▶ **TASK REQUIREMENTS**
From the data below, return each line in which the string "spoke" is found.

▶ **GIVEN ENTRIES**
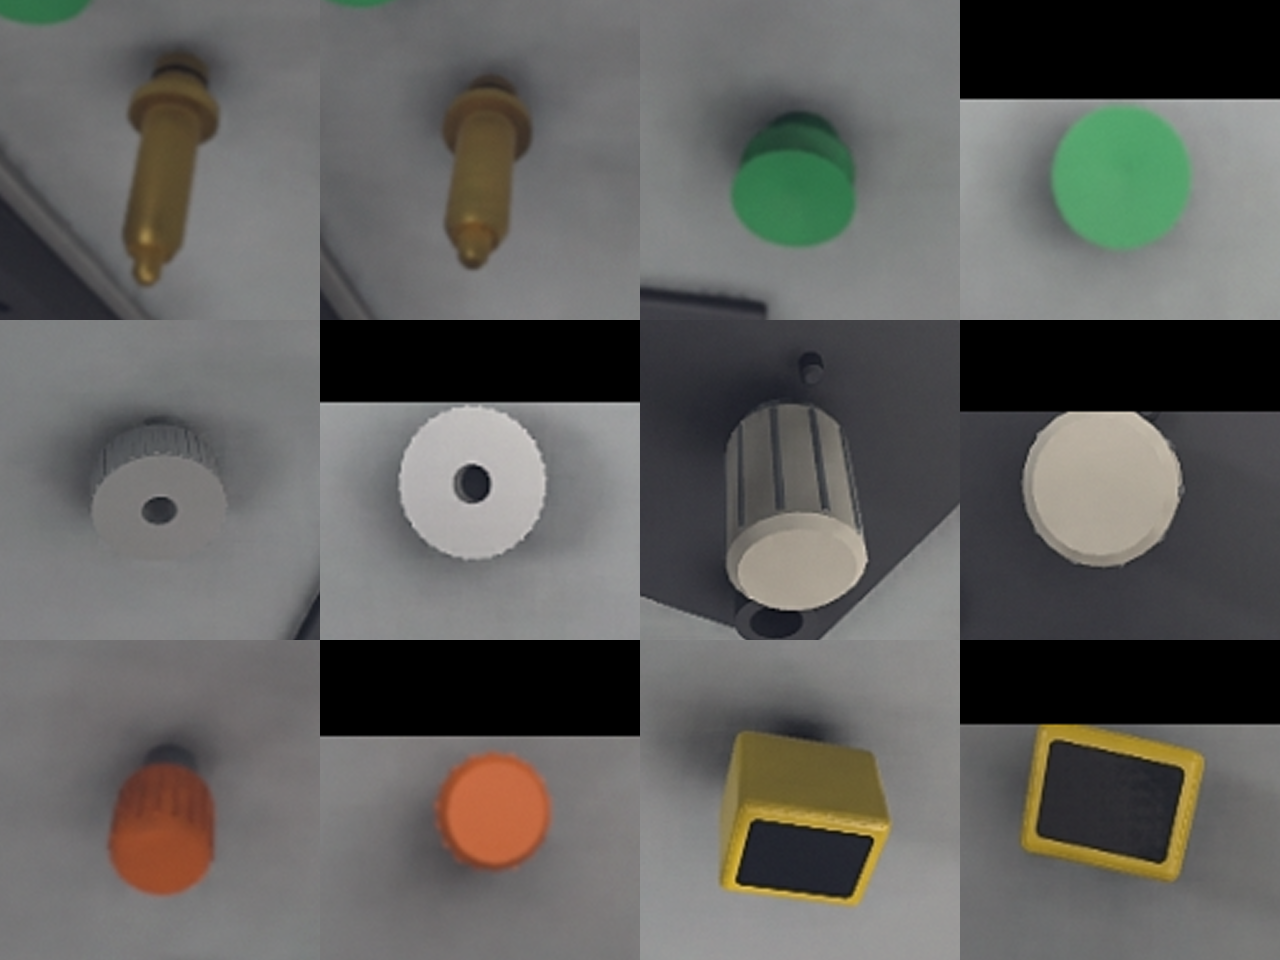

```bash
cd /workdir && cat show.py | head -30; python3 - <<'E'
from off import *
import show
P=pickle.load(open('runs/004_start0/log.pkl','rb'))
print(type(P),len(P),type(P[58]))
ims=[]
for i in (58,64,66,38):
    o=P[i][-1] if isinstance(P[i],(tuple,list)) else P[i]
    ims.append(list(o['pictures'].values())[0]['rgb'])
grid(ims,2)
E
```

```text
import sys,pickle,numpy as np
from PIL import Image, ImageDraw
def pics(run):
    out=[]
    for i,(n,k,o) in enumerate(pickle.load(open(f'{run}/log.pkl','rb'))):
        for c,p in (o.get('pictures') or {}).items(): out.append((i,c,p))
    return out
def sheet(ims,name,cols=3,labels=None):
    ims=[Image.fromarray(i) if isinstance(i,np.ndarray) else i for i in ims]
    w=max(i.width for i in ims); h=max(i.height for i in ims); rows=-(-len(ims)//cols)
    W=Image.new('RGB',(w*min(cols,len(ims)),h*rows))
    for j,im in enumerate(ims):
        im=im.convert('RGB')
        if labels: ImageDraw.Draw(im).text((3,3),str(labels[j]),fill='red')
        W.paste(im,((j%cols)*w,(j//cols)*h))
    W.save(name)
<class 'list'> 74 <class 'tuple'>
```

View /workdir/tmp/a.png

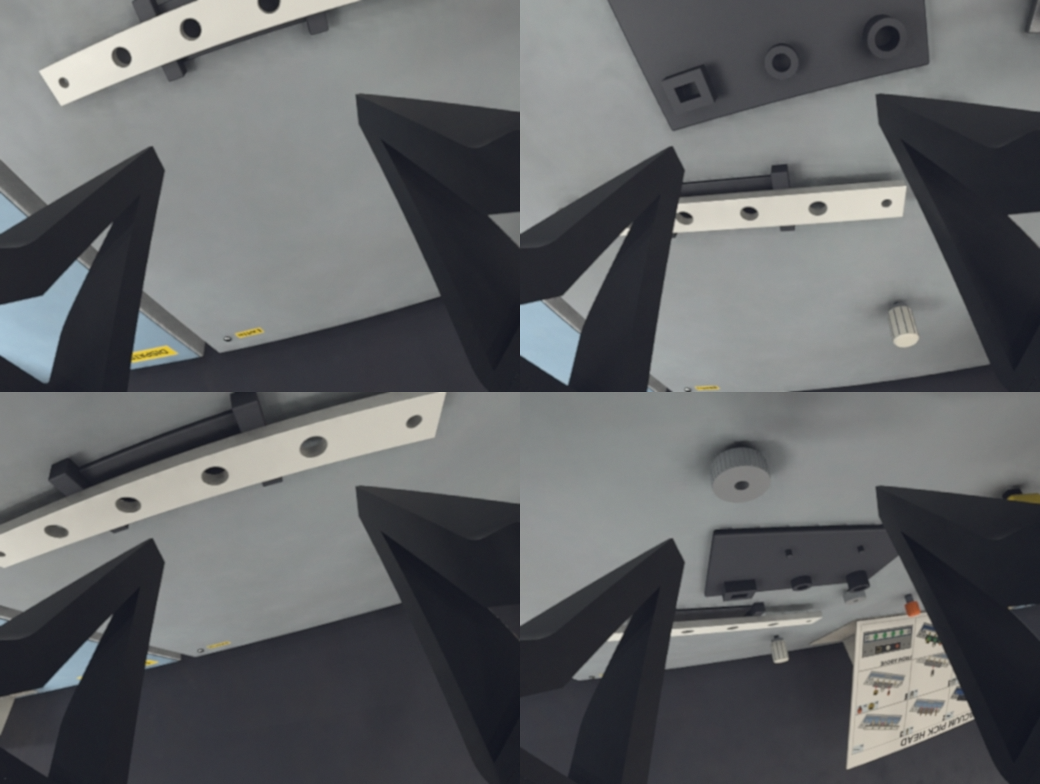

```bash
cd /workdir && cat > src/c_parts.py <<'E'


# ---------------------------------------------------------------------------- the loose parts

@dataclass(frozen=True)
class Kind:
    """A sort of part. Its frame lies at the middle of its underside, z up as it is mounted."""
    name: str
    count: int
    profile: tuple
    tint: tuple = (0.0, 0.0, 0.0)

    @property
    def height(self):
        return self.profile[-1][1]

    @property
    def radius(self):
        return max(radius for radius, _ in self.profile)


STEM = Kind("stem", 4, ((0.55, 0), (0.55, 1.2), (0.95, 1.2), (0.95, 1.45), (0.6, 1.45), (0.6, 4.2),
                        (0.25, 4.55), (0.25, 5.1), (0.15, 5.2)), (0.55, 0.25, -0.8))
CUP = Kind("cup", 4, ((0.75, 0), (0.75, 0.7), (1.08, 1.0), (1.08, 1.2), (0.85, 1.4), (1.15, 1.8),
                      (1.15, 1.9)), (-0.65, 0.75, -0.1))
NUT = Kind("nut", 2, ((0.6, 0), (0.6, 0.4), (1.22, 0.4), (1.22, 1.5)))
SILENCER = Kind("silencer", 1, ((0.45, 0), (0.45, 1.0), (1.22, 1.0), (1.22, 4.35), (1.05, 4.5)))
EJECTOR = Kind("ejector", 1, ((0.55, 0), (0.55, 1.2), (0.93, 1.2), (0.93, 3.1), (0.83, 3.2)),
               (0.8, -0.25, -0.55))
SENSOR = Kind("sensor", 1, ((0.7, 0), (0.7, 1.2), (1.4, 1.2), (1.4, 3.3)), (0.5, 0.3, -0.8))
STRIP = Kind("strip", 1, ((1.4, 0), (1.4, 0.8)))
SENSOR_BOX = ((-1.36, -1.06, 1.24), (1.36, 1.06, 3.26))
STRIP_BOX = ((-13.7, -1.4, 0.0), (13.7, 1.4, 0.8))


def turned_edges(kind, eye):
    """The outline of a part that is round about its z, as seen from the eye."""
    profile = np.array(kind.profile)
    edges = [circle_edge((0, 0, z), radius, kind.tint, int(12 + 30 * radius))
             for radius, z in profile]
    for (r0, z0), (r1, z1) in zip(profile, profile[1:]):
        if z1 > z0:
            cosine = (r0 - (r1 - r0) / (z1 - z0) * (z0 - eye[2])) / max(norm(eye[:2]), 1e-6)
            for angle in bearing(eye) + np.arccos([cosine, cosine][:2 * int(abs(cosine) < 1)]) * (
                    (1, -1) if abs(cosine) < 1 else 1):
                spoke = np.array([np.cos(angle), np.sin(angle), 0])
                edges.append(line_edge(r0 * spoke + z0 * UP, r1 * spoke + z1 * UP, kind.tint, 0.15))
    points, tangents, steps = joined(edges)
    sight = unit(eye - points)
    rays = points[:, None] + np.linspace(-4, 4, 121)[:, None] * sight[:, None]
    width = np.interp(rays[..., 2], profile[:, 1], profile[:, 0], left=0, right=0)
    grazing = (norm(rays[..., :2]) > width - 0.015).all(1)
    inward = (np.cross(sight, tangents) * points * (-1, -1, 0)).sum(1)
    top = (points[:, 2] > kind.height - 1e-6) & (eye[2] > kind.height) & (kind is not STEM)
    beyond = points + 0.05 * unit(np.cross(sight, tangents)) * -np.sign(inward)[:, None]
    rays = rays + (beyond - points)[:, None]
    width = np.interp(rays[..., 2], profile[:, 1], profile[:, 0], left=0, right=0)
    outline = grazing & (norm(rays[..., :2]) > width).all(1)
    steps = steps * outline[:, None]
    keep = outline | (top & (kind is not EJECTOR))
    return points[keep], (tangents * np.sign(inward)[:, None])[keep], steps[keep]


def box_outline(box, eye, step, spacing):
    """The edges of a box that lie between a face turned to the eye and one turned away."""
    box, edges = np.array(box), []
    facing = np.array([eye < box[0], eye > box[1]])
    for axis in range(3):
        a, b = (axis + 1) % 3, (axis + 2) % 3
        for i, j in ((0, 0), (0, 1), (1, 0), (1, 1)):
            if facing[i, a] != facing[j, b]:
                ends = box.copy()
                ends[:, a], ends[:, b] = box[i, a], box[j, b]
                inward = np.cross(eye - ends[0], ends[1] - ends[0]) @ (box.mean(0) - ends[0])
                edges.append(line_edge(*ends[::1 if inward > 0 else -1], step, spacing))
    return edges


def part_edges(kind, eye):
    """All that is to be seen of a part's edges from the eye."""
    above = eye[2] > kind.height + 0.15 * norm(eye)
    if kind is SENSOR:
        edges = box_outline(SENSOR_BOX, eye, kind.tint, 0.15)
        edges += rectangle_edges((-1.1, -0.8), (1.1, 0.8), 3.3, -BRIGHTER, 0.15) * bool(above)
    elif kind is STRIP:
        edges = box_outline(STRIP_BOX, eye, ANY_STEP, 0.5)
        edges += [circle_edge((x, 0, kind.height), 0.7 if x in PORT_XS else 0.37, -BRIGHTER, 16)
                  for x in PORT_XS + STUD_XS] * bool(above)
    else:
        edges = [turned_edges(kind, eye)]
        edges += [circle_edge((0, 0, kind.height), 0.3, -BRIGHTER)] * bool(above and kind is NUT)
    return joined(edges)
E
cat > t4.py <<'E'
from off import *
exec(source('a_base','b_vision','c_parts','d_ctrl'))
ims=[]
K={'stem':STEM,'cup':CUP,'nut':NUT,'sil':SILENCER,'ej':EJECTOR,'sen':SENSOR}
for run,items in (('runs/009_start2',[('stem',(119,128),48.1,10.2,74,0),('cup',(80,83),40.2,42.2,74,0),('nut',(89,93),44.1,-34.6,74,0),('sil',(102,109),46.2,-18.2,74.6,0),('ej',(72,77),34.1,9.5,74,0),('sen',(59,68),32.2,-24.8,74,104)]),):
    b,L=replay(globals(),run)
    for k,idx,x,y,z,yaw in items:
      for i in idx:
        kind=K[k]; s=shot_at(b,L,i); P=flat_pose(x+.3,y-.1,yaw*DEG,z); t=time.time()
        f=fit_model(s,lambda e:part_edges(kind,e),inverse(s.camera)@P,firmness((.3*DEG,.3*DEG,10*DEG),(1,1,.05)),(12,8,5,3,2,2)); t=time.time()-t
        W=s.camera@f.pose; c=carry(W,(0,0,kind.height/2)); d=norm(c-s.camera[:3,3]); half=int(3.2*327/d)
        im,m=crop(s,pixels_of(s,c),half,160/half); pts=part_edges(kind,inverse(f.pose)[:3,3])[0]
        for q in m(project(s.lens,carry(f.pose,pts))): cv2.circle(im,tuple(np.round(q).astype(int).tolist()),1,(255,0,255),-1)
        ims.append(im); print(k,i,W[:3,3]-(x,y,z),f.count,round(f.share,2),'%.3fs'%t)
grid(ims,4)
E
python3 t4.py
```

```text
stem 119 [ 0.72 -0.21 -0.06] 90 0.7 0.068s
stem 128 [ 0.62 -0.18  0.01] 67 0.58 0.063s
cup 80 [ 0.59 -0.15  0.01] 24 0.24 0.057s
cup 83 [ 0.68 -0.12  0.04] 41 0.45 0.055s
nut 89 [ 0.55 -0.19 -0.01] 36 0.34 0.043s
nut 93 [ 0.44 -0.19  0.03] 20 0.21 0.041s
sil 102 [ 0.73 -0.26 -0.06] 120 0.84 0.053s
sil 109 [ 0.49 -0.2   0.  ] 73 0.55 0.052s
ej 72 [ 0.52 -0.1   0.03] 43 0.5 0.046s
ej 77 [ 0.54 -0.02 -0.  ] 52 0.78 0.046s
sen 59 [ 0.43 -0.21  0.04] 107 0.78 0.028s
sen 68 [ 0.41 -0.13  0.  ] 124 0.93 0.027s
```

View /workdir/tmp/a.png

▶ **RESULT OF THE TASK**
                spoke = np.array([np.cos(angle), np.sin(angle), 0])
                edges.append(line_edge(r0 * spoke + z0 * UP, r1 * spoke + z1 * UP, kind.tint, 0.15))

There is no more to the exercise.